Central banks have shown a strong and consistent interest in buying gold in recent years. UBS’s latest report emphasizes the ongoing appeal of gold for central banks, highlighting its role as a hedge against inflation, a diversification tool during market volatility, and a reliable asset in times of economic uncertainty.
In light of the Ukraine conflict and the freezing of around $300 billion of Russian foreign assets, central banks, especially those from smaller nations vulnerable to Western sanctions, have been increasing their gold reserves.
While this trend may not immediately impact the dominance of the US dollar, it does reflect a changing perception of central bank independence and adds momentum to calls for reform in the global financial system.
By the end of 2023, central banks collectively held approximately 37,000 metric tons of gold, accounting for 16.7% of their total foreign exchange reserves. Developed countries like the United States, Germany, Italy, and France hold the largest reserves.
However, emerging markets such as Russia and China are rapidly boosting their gold holdings, signaling a shift towards diversification and reduced dependence on major currencies like the US dollar, euro, Japanese yen, and British pound.
According to UBS strategists, these acquisitions align with a broader strategy to enhance asset diversification and minimize exposure to currency risks.
The World Gold Council’s survey of reserve managers underscores gold’s enduring value as an inflation hedge, its lack of counterparty risks, and its high liquidity, which are particularly valuable in times of escalating public debts.
Discrepancies in reported gold purchases, particularly between the IMF and other sources, point to the challenges of accurate reserve disclosures and the likelihood of underreported gold acquisitions by sovereign wealth funds.

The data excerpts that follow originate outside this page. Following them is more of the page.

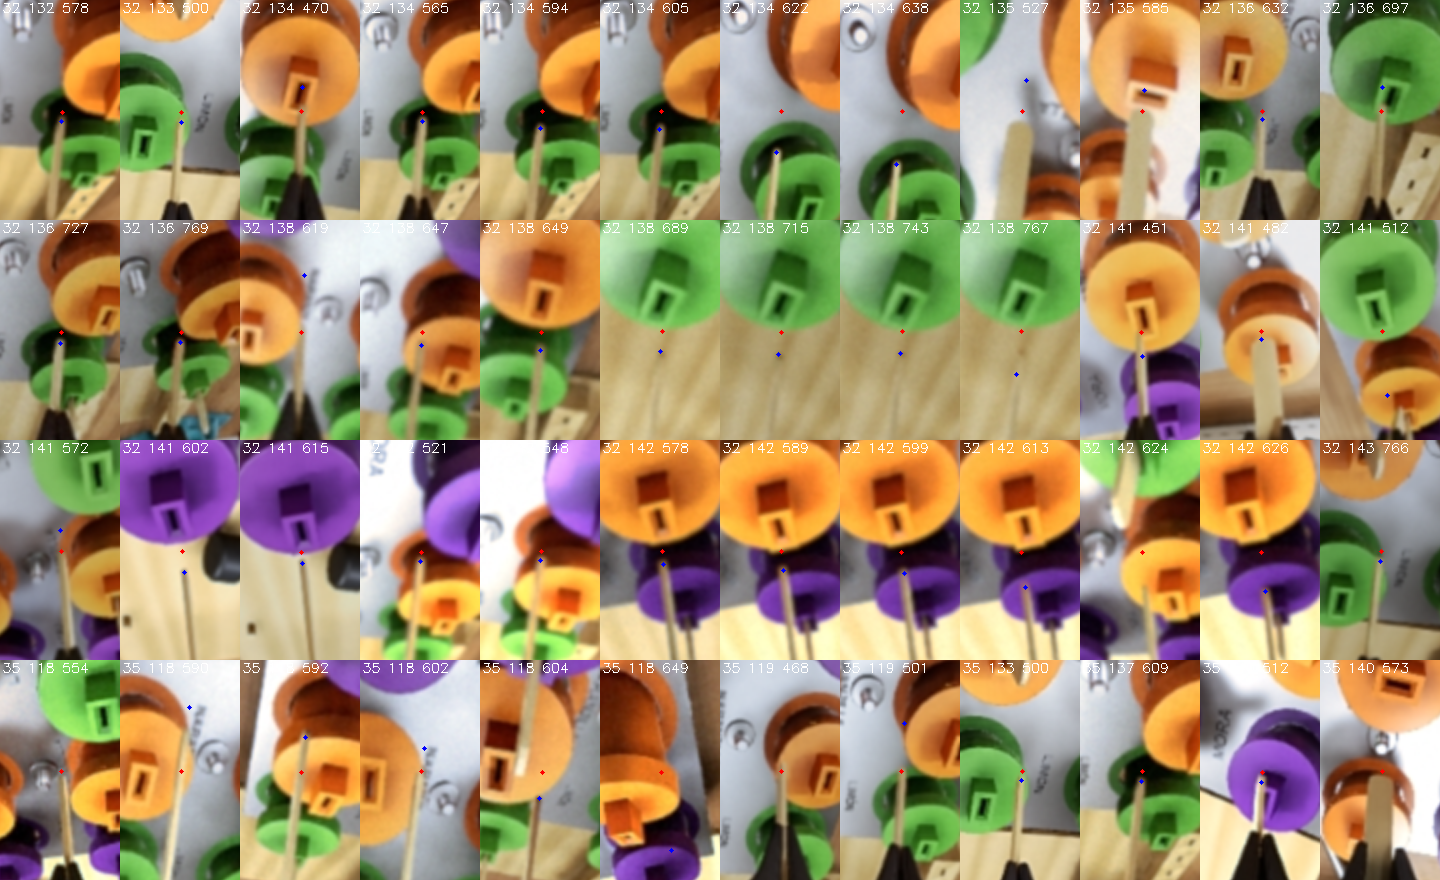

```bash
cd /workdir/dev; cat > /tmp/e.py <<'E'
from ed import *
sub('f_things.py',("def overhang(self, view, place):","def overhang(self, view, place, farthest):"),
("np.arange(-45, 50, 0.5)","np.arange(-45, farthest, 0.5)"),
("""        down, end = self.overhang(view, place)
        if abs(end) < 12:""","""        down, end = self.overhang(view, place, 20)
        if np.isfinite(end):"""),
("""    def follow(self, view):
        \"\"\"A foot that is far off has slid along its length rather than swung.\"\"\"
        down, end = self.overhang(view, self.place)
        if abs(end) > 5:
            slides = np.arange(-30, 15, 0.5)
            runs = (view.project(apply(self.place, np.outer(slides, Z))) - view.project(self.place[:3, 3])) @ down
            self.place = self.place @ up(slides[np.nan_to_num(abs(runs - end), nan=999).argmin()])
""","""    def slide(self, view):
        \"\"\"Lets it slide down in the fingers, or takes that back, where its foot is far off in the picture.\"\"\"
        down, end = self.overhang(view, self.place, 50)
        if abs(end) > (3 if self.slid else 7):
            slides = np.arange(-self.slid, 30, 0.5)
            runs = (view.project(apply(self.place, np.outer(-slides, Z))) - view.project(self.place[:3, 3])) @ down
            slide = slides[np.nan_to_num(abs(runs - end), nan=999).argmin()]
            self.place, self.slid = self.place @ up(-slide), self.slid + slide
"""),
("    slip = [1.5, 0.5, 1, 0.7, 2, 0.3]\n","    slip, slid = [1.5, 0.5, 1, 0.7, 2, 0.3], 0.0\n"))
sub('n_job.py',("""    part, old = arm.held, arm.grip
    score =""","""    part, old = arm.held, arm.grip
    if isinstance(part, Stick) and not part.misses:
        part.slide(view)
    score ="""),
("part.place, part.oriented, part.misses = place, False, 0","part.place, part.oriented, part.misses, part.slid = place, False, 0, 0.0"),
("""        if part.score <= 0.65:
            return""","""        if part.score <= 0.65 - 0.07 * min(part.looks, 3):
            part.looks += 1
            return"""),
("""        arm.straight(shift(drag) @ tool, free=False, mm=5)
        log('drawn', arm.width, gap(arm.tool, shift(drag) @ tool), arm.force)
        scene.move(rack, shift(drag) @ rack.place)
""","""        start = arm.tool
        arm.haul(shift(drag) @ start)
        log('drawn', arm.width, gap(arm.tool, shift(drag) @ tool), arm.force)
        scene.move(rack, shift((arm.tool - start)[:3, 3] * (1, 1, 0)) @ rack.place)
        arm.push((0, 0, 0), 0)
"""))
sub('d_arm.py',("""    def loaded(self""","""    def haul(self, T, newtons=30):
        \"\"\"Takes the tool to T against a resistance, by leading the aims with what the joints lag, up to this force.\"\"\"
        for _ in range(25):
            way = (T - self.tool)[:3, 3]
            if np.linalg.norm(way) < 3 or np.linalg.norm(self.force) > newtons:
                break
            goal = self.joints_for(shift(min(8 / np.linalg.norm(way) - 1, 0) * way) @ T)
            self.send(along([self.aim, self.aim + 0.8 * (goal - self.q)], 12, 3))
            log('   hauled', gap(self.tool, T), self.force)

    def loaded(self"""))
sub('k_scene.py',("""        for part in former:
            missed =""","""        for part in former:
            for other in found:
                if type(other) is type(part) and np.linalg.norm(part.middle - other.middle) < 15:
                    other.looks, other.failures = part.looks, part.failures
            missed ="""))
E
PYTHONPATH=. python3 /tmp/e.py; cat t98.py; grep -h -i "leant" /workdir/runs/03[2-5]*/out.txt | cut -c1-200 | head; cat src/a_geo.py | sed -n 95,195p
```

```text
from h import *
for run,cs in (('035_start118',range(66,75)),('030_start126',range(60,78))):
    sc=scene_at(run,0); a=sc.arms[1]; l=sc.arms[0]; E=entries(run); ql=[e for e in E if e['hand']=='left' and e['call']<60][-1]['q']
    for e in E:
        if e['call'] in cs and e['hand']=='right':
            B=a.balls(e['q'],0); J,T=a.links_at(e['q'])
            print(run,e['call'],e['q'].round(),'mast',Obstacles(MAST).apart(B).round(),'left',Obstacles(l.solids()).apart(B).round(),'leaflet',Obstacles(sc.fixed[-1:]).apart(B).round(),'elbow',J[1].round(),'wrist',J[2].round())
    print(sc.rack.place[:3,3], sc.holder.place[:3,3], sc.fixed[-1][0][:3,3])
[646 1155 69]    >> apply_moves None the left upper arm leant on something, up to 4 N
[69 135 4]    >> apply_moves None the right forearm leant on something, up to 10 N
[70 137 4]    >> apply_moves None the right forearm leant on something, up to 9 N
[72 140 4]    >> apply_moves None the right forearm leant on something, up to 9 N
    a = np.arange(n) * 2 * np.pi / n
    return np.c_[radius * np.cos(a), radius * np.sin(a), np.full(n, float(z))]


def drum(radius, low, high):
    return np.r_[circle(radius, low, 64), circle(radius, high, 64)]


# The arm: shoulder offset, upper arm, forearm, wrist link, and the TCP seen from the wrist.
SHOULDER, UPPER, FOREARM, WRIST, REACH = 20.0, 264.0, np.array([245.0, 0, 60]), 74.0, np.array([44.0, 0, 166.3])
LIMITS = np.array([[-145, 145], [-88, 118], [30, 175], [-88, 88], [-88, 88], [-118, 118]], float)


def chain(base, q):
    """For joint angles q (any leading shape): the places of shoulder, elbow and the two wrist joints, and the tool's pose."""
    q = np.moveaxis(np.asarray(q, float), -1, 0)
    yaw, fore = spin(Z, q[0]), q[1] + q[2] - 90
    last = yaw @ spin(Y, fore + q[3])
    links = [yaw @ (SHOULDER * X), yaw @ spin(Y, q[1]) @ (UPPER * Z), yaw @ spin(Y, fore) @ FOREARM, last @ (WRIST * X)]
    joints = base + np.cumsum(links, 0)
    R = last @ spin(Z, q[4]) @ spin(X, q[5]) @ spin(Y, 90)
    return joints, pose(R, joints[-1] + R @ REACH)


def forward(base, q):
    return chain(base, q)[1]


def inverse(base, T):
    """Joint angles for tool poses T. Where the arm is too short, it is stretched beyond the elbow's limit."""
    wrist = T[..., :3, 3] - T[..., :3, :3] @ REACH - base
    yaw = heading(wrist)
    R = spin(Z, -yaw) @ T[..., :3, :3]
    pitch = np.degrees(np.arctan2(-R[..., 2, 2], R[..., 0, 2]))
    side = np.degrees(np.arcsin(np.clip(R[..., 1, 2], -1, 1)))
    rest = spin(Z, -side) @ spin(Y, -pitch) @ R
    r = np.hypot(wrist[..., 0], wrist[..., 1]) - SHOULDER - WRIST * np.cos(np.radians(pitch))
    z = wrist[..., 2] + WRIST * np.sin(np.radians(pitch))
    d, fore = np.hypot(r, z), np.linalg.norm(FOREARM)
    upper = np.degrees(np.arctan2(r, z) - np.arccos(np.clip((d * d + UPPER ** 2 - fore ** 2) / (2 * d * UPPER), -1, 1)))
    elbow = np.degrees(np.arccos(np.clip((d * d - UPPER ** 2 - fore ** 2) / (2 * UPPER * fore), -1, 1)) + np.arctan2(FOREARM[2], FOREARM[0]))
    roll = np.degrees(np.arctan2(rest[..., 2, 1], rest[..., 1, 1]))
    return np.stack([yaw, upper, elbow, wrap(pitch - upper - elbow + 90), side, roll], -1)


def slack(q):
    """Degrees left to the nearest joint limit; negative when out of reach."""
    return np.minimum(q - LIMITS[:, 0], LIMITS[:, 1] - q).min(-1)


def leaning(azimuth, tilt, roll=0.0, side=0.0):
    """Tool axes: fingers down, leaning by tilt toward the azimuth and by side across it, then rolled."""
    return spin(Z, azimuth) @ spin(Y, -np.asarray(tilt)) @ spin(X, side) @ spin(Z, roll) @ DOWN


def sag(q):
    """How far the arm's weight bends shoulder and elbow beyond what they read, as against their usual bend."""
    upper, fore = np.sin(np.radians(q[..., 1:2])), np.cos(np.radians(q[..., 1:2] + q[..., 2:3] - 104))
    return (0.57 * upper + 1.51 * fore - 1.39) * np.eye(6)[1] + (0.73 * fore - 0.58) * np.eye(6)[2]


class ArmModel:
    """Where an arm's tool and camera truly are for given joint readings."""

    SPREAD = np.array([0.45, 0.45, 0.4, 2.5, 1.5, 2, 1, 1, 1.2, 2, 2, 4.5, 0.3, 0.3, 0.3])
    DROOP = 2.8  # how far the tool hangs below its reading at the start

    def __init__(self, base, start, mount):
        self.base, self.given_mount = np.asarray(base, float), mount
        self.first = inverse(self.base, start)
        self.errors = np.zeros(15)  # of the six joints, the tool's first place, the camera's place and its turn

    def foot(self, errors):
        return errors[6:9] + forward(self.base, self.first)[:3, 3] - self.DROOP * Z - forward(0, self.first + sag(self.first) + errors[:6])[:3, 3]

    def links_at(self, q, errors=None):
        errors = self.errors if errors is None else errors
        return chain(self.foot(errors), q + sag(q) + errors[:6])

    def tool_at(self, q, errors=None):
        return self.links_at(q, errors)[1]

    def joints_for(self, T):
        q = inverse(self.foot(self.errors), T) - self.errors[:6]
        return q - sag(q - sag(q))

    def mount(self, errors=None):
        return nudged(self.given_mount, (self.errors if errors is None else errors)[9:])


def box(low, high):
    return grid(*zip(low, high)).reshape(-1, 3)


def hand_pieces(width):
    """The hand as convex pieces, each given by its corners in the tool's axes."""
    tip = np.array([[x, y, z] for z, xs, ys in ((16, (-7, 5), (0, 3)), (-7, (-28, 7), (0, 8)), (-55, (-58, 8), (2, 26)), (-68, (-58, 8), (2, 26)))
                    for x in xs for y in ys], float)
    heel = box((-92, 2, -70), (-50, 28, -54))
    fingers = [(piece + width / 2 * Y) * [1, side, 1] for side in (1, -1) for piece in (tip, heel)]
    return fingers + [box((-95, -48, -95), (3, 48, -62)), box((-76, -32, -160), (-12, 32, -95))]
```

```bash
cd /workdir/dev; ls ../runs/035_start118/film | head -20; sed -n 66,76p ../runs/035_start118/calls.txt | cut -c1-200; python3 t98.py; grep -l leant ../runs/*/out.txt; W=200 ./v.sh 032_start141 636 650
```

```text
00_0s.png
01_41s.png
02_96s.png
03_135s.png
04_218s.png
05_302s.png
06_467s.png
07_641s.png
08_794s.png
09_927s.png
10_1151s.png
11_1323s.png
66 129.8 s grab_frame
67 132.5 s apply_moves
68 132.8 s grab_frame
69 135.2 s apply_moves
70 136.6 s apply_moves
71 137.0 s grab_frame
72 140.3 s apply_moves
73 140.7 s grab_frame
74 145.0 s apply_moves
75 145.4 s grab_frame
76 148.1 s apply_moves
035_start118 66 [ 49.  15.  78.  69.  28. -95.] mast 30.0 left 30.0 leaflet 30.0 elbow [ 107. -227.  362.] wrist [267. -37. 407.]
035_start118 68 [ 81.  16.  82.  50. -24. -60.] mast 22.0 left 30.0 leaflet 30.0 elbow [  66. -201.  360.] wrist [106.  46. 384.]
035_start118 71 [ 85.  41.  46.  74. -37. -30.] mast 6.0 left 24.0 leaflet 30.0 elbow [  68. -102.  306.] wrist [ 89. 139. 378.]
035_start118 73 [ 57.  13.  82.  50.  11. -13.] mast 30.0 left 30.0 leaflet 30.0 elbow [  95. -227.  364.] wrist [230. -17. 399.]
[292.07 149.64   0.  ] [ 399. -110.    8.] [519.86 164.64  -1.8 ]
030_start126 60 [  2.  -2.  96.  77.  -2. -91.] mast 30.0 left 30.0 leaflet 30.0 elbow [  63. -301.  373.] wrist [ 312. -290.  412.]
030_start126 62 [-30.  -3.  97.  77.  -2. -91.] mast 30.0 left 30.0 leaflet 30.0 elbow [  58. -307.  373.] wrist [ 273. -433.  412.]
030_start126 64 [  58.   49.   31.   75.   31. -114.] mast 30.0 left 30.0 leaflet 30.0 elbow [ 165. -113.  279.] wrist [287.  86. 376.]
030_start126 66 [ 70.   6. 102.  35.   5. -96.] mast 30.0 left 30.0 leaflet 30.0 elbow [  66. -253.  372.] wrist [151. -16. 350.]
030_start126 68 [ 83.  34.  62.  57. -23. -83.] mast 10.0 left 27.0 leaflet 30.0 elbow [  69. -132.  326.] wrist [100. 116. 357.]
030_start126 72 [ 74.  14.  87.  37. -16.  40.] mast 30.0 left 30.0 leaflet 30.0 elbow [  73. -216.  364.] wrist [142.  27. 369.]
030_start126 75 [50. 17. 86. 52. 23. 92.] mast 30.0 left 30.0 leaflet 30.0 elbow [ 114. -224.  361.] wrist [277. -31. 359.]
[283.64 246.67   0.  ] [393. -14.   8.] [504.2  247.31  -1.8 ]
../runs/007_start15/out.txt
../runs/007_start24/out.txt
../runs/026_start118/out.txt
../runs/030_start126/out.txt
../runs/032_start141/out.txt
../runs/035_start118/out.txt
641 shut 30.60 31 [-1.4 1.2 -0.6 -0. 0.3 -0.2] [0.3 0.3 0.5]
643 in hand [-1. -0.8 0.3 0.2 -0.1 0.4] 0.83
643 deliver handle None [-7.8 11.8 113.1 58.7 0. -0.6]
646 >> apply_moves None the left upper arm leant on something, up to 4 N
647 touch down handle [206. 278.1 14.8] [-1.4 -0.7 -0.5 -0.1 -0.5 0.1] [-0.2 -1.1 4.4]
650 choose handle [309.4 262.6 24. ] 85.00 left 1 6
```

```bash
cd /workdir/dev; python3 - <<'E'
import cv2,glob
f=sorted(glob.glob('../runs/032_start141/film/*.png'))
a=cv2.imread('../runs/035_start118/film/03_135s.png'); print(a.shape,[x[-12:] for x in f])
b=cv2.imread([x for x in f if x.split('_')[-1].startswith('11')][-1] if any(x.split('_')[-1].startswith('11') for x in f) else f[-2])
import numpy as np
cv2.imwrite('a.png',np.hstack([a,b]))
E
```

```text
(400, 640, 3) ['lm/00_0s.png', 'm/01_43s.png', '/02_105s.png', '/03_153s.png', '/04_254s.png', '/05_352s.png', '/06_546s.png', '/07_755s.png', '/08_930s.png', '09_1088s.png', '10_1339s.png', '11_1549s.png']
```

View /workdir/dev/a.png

UBS notes that historical trends indicate central bank actions can significantly impact gold prices. In today’s more liquid and diverse market, central banks’ increased gold purchases are likely to have lasting effects on the precious metal’s value.
“Looking ahead, central bank demand is expected to remain robust for gold. Additionally, a weaker US dollar outlook may prompt emerging market central banks to intervene in currency markets, potentially driving up gold demand even further,” UBS stated.
UBS maintains a positive outlook on gold, citing central bank demand, geopolitical tensions, high inflation, and the possibility of lower US interest rates as supportive factors.
The Swiss brokerage firm forecasts gold prices to reach $2,600 per ounce by the end of the year and $2,700 per ounce by mid-2025, recommending a 5% gold allocation in a USD-based balanced portfolio for individual investors.